David, I cannot agree with you more. There needs to be change in this country. Unfortunately, we cannot blame the companies though. We have to look deeper. We need to look at the stock holders. They are the true “voice” of the company. They are the ones that drive the jobs to China. These companies have to answer to these stock holders that care nothing more than to line their personal pockets with money. I think if we (as a country and society) became less greedy and more appreciative,  we wouldn’t be shipping jobs over seas. At some point we have to stop supporting the Chinese economy.
And on a side note, its ironic you say this because I read not too long ago that China was closing 2000 factories for various reasons.

Roger

Plants are closing in China because they are moving to find cheaper labor in Vietnam and Indonesia.

jstults

David, I couldn’t disagree more. Evan said:

They are the ones that drive the jobs to China. […] I think if we (as a country and society) became less greedy and more appreciative,  we wouldn’t be shipping jobs over seas.
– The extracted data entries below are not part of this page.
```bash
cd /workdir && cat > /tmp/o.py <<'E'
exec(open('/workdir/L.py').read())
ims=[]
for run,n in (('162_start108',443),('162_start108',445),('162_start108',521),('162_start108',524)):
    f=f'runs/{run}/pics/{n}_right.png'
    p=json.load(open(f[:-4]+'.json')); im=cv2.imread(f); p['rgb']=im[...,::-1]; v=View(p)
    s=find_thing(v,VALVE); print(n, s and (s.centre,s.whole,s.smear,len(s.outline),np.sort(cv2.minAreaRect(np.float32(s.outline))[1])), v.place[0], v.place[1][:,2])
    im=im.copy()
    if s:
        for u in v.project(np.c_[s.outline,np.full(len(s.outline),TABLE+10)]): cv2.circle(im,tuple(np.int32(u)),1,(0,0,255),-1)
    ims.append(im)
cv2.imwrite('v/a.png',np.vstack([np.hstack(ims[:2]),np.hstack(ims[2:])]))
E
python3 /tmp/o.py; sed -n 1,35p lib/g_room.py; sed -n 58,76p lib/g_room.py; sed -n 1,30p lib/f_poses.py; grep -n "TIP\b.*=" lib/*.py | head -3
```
I’ve actually been to China a couple times.  Once you get out of the nouveau riche big cities (population ~300M, yes they have a whole US just in their cities) and out into the countryside (population ~800M), what you see is villages of peasant farmers breaking their backs while farming little tiny plots by hand (you have to bend over to dig in the dirt, you get a work bench for assembling your iPhone).
 
I don’t begrudge those guys the chance at a factory job assembling iGizmos for Yuppies one damn bit.

joe_mamma

If its cheaper to produce in China I’m not sure I understand how artificially raising production costs and consequently the prices of goods by producing in the US makes us more wealthy or how it would make a company more competitive in a global market.   We send dollars overseas for goods and services because foreigners want dollars so they can either spend those dollars on American exports or American assets.  How does  this demand for dollars decrease the value of the dollar?   More likely the devaluation of the dollar is the result of reckless deficit spending by government.